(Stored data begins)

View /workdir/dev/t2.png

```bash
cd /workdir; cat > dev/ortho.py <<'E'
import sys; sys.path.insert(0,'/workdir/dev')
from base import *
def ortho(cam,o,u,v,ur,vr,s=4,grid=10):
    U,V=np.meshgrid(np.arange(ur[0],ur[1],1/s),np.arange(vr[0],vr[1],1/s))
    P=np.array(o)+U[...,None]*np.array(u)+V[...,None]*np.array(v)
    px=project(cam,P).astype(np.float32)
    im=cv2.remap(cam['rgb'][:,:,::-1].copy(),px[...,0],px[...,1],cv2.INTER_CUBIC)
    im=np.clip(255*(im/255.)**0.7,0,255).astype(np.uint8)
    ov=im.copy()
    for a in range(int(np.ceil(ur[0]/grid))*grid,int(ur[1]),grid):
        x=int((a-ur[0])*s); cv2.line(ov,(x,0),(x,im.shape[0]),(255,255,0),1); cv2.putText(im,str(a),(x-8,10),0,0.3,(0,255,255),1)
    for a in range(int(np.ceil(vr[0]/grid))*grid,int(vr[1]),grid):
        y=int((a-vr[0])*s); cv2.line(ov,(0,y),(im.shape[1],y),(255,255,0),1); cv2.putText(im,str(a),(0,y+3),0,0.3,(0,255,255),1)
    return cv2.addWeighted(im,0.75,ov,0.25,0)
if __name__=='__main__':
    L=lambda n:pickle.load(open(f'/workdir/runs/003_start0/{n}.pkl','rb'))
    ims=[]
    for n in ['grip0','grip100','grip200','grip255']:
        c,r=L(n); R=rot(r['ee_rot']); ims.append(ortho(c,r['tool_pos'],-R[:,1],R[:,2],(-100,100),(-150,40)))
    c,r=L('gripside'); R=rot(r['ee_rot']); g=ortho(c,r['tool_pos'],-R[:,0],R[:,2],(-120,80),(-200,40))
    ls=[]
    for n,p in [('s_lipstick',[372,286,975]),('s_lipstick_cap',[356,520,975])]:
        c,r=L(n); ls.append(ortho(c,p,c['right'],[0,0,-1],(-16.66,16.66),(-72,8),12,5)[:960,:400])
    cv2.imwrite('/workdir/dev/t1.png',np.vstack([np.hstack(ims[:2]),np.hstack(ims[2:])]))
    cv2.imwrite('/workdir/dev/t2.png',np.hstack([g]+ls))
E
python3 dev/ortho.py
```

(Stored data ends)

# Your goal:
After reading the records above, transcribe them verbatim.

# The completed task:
View /workdir/dev/t2.png

```bash
cd /workdir; cat > dev/ortho.py <<'E'
import sys; sys.path.insert(0,'/workdir/dev')
from base import *
def ortho(cam,o,u,v,ur,vr,s=4,grid=10):
    U,V=np.meshgrid(np.arange(ur[0],ur[1],1/s),np.arange(vr[0],vr[1],1/s))
    P=np.array(o)+U[...,None]*np.array(u)+V[...,None]*np.array(v)
    px=project(cam,P).astype(np.float32)
    im=cv2.remap(cam['rgb'][:,:,::-1].copy(),px[...,0],px[...,1],cv2.INTER_CUBIC)
    im=np.clip(255*(im/255.)**0.7,0,255).astype(np.uint8)
    ov=im.copy()
    for a in range(int(np.ceil(ur[0]/grid))*grid,int(ur[1]),grid):
        x=int((a-ur[0])*s); cv2.line(ov,(x,0),(x,im.shape[0]),(255,255,0),1); cv2.putText(im,str(a),(x-8,10),0,0.3,(0,255,255),1)
    for a in range(int(np.ceil(vr[0]/grid))*grid,int(vr[1]),grid):
        y=int((a-vr[0])*s); cv2.line(ov,(0,y),(im.shape[1],y),(255,255,0),1); cv2.putText(im,str(a),(0,y+3),0,0.3,(0,255,255),1)
    return cv2.addWeighted(im,0.75,ov,0.25,0)
if __name__=='__main__':
    L=lambda n:pickle.load(open(f'/workdir/runs/003_start0/{n}.pkl','rb'))
    ims=[]
    for n in ['grip0','grip100','grip200','grip255']:
        c,r=L(n); R=rot(r['ee_rot']); ims.append(ortho(c,r['tool_pos'],-R[:,1],R[:,2],(-100,100),(-150,40)))
    c,r=L('gripside'); R=rot(r['ee_rot']); g=ortho(c,r['tool_pos'],-R[:,0],R[:,2],(-120,80),(-200,40))
    ls=[]
    for n,p in [('s_lipstick',[372,286,975]),('s_lipstick_cap',[356,520,975])]:
        c,r=L(n); ls.append(ortho(c,p,c['right'],[0,0,-1],(-16.66,16.66),(-72,8),12,5)[:960,:400])
    cv2.imwrite('/workdir/dev/t1.png',np.vstack([np.hstack(ims[:2]),np.hstack(ims[2:])]))
    cv2.imwrite('/workdir/dev/t2.png',np.hstack([g]+ls))
E
python3 dev/ortho.py
```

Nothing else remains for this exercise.